Attualmente (2000), si sono visti dei
documentari in cui il pesce viene manipolato in betoniere contenenti
acqua salata, antibiotici e altri prodotti antifungini. Queste
manipolazioni sono illegali ma purtroppo incontrollabili e rendono il
pesce così trattato simile al pesce fresco per un numero di giorni
tale che se non fosse così trattato sarebbe decisamente marcio. In
linea di massima gli animali questa roba non la mangiano e quindi se
si hanno dubbi basta far assaggiare al gatto e vedere le sue
reazioni. Il gatto è un buon assaggiatore di cibi in generale e le
carni che rifiuta, fino a prova contraria, sono da evitare. Il gatto
è vorace di pesce freschissimo e fresco, mangia di gusto anche pesce
congelato di buona qualità, mangia pesce in scatola ma il gatto
mangia molto ma molto meno pesce trattato con acqua e sale e rifiuta
sia il pesce marcio che quello trattato con antibiotici.

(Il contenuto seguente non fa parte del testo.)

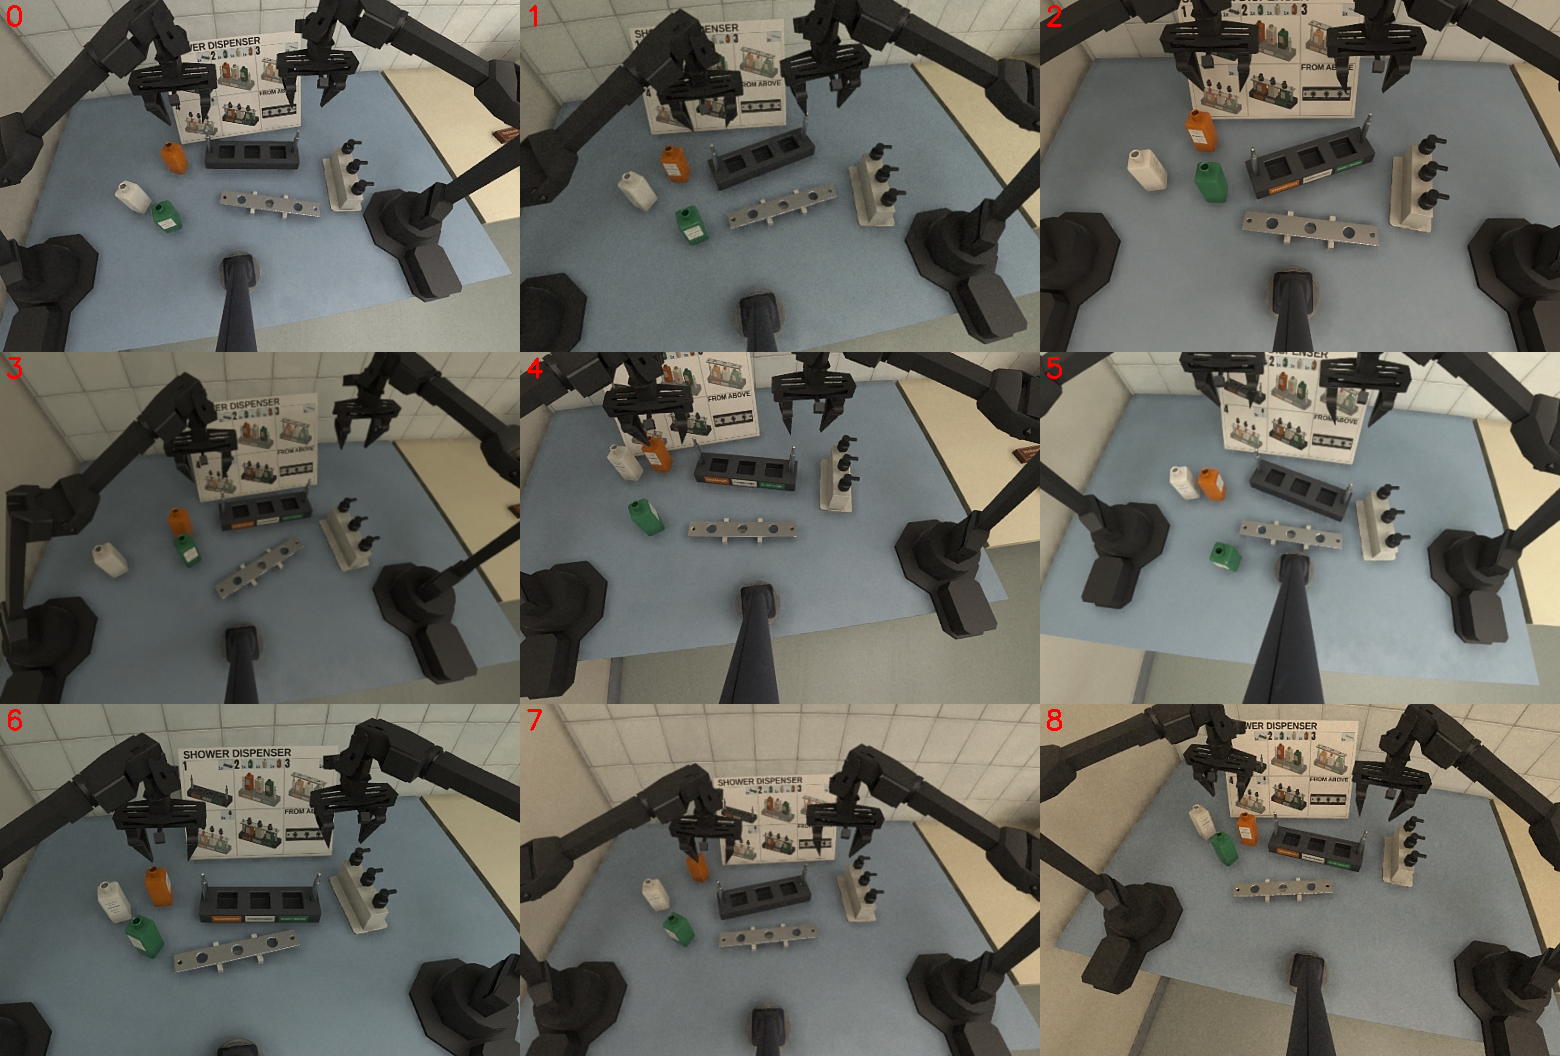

Negli anni 1960, si andava a colpo
sicuro all’ultima Luna di maggio alle cinque del mattino a Prà
(Genova), appena tornavano i pescatori, dove molte persone lo
preparavano sulla spiaggia e lo sciacquavano nell’acqua di mare,
altri lo portavano a casa e lo preparavano in mattinata, senza
sciacquarlo, che l’acqua dolce lo fa marcire. Qualità:
freschissimo.
Dopo che hanno buttato in mare un chilometro di
terra, per costruire il porto, le acciughe che migravano davanti a
Prà, il primo anno, sono spiaggiate: hanno raccontato che le
acciughe si buttavano sulla spiaggia come un'onda e le hanno prese
con le mani. Negli anni successivi sono scomparse, a Prà non si sono
più prese acciughe e le portavano da Genova con un camion frigo.
Chi
ha mancanza di tempo, può comprarlo a cinque chili per volta, a 4
euro al chilo (1992), al mercato comunale Orientale di Genova, nel
quale c'è abbondanza fino alla chiusura serale e al mercato comunale
di Terralba, nel quale al pomeriggio si esauriscono le scorte o di
Sampierdarena, nel quale a mezzogiorno non c'è più niente. Questo
pesce comprato alla spicciolata, si mette giù in diversi giorni
successivi, salando solo il pesce con le dimensioni più grosse e
consumando subito il pesce più piccolo. Se costa di più, non se ne
fa niente, perché diventa conveniente quello in scatola. Qualità:
fresco.
Comunque, se si ha pazienza di andarci, azzeccare il
giorno giusto, ossia andarci quasi tutte le mattine per una
settimana, quando c'è la luna e il caldo, al Mercato del pesce di
Genova, si può trovare una cassetta da 10 chili di acciughe,
freschissime a 12, 15 euro. Bisogna stare attenti che se il prezzo è
troppo basso vuole dire che danno una cassetta da 8 chili, a meno di
10 euro. Insomma bisogna chiedere se le cassette sono da otto o da
dieci chili. Ricordarsi di andare al mercato con uno o due grossi
catini di plastica alimentare o predisporre un sistema di sacchi di
plastica, per non bagnare l'auto, altrimenti poi puzza per tutta la
stagione. Qualità, fresco.
Il pescivendolo non tiene mai le
acciughe in frigorifero, per venderle il giorno dopo, gli avanzi di
acciughe il pescivendolo le sala nel pomeriggio stesso e poi vende le
arbanelle a circa 30-35 euro l'arbarella di grossezza piccola,
tenendo conto del costo dell'arbarella che rimane in casa, è un
prezzo del tutto ragionevole e per bassi consumi forse
concorrenziale. Queste arbanelle piene di pesce, in Liguria, si
trovano un po’ dappertutto, da Agosto a Dicembre.
Pulizia del pesce
Ciò che fa marcire il pesce di mare è
l'acqua dolce e le interiora che hanno un'alta carica batterica.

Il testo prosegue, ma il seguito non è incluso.